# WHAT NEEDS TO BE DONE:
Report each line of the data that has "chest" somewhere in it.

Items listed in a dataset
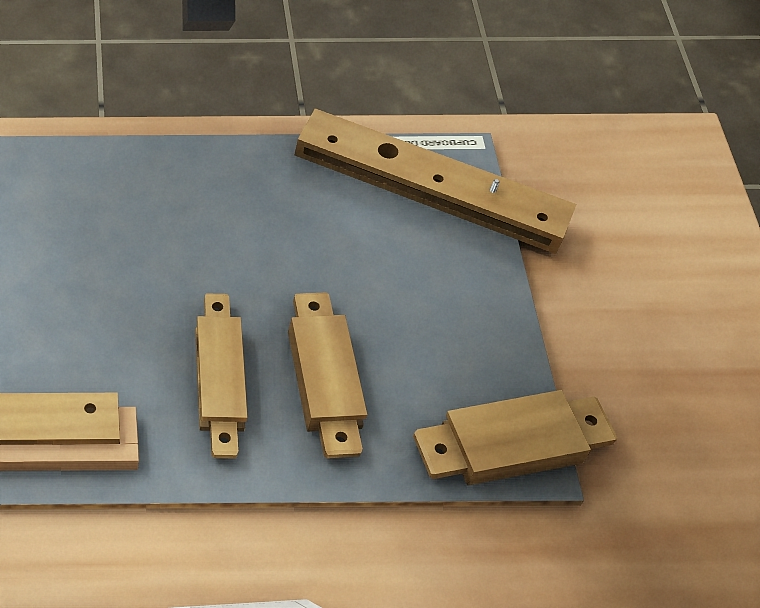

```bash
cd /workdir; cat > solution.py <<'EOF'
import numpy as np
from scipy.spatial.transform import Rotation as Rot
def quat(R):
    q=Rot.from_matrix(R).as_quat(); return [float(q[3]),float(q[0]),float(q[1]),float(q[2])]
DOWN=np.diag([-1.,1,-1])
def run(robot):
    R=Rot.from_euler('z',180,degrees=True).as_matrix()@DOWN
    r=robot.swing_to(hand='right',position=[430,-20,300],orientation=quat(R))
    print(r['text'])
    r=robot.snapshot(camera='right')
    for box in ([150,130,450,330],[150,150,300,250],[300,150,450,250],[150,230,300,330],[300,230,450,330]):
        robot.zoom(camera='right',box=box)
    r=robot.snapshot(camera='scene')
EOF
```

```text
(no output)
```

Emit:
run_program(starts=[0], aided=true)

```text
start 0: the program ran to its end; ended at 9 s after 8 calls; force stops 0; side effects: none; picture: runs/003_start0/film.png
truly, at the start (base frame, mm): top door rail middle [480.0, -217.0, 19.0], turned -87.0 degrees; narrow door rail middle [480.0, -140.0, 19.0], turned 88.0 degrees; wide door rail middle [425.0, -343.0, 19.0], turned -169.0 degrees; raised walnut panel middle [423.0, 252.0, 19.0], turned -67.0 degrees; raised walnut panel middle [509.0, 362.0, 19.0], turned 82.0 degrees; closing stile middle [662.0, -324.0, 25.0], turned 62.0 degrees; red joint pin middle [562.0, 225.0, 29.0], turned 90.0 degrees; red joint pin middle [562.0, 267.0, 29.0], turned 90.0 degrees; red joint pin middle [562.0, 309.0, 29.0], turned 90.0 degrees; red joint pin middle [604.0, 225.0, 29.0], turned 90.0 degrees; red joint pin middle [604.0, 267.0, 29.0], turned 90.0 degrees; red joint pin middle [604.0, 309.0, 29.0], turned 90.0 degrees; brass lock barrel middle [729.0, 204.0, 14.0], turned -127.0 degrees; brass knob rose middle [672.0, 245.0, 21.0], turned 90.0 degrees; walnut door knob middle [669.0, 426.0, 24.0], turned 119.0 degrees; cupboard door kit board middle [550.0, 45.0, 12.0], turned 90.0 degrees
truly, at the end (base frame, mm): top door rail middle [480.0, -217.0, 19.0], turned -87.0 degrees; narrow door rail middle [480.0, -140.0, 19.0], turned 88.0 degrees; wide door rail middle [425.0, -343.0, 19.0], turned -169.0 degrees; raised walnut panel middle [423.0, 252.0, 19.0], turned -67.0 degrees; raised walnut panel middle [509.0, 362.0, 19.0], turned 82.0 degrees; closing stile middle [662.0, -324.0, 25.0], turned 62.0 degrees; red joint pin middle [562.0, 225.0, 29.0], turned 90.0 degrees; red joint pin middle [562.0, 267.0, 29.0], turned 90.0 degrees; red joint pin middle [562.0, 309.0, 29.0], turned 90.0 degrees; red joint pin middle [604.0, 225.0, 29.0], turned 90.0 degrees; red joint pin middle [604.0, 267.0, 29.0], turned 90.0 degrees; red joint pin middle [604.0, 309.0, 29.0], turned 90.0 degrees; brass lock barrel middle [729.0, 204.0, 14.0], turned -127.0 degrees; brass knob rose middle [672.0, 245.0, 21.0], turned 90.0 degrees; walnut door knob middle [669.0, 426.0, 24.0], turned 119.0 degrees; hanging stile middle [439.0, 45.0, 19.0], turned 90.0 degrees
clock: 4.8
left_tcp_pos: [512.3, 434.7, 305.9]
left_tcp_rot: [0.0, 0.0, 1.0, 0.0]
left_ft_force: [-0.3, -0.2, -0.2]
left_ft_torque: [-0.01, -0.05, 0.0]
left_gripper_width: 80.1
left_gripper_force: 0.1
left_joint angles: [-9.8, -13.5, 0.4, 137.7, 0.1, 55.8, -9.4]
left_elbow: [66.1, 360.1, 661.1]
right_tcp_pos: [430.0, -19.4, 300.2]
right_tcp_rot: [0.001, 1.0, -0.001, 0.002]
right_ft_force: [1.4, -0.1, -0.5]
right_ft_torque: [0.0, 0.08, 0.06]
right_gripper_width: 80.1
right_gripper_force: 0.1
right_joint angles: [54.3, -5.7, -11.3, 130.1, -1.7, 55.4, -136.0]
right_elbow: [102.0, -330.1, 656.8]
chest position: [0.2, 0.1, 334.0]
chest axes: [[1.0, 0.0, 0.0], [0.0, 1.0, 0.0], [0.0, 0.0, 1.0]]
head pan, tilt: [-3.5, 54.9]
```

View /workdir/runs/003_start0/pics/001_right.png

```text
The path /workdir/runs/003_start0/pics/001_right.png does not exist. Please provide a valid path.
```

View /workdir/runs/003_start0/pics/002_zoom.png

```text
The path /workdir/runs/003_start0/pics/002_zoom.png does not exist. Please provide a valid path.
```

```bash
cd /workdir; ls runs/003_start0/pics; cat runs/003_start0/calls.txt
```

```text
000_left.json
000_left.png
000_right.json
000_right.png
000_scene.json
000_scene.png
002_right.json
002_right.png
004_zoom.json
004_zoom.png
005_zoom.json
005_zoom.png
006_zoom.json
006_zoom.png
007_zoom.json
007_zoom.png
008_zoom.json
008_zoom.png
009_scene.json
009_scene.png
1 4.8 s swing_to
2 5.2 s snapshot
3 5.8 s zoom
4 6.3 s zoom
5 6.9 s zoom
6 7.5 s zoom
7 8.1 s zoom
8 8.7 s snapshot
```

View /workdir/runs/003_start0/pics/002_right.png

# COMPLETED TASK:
chest position: [0.2, 0.1, 334.0]
chest axes: [[1.0, 0.0, 0.0], [0.0, 1.0, 0.0], [0.0, 0.0, 1.0]]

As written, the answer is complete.